Siobhan señaló un determinado párrafo de una de las hojas.
—Estas son las descripciones que parecen referirse a Cafferty.
Rebus las leyó.
—En dos de ellas se afirma que llevaba chaqueta de cuero negro.
—Que es lo que suele vestir —dijo Siobhan—. A la comisaría vino con una así.
—Mientras que en otras dos se dice que era una chaqueta deportiva color marrón.
—Sí, pero bebieron docenas de botellas de champán —añadió Siobhan.
—Y uno de los invitados dice que tenía pelo negro y añade que era «bastante alto». ¿Cuánto mide Cafferty? ¿Uno setenta y cinco? ¿Tú consideras que eso es ser alto?
—Quizá si la persona que lo describió era más bien baja… ¿Por qué lo dices?
—Pues porque a lo mejor estamos hablando de dos personas distintas.
—¿Cafferty y otro?
—Otro que tenga cierto parecido físico con él —añadió Rebus asintiendo con la cabeza—. Más alto que Cafferty y con el pelo menos canoso.
—Y que llevaba chaqueta marrón.
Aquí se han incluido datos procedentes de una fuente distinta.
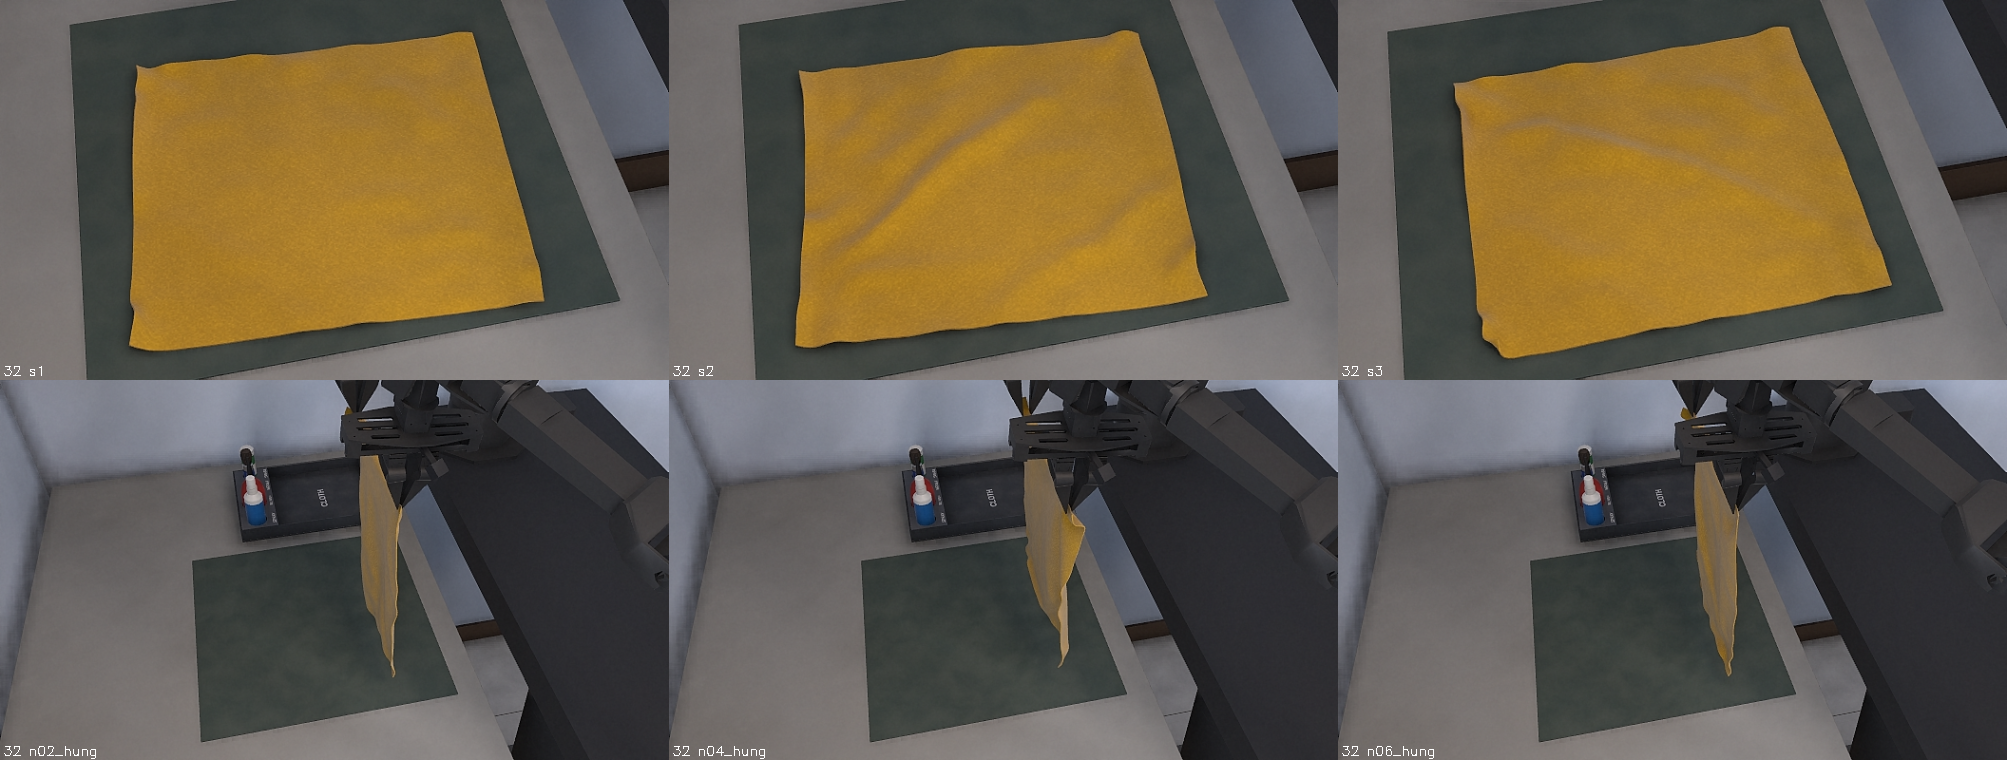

Con eso se reduce bastante la incertidumbre —dijo Siobhan advirtiendo que Rebus, inmerso en una profunda reflexión, no captaba el sarcasmo—. ¿El señor Montrose en cuestión? —añadió.
—Tal vez comenzamos a discernir algo, Siobhan. Es un esbozo, pero válido.
—¿Y cómo seguimos? —preguntó ella con cara de cansancio.
Habían estado trabajando sin parar y ahora, en su casa, tenía ganas de darse un baño y ver la tele un par de horas sin pensar.
—Para salir de dudas, creo que deberíamos hacer una visita a Cafferty.
—¿Ahora mismo?
—A lo mejor le encontramos en su casa. Pero antes quiero pasar por la mía para coger una cosa. Ah, y quizá necesitemos hablar con la señora Meikle. Mira, por favor, si figura su número en el listín telefónico.
—Sí, jefe —contestó ella viendo que se perdía en la distancia toda esperanza de un baño y una sesión televisiva.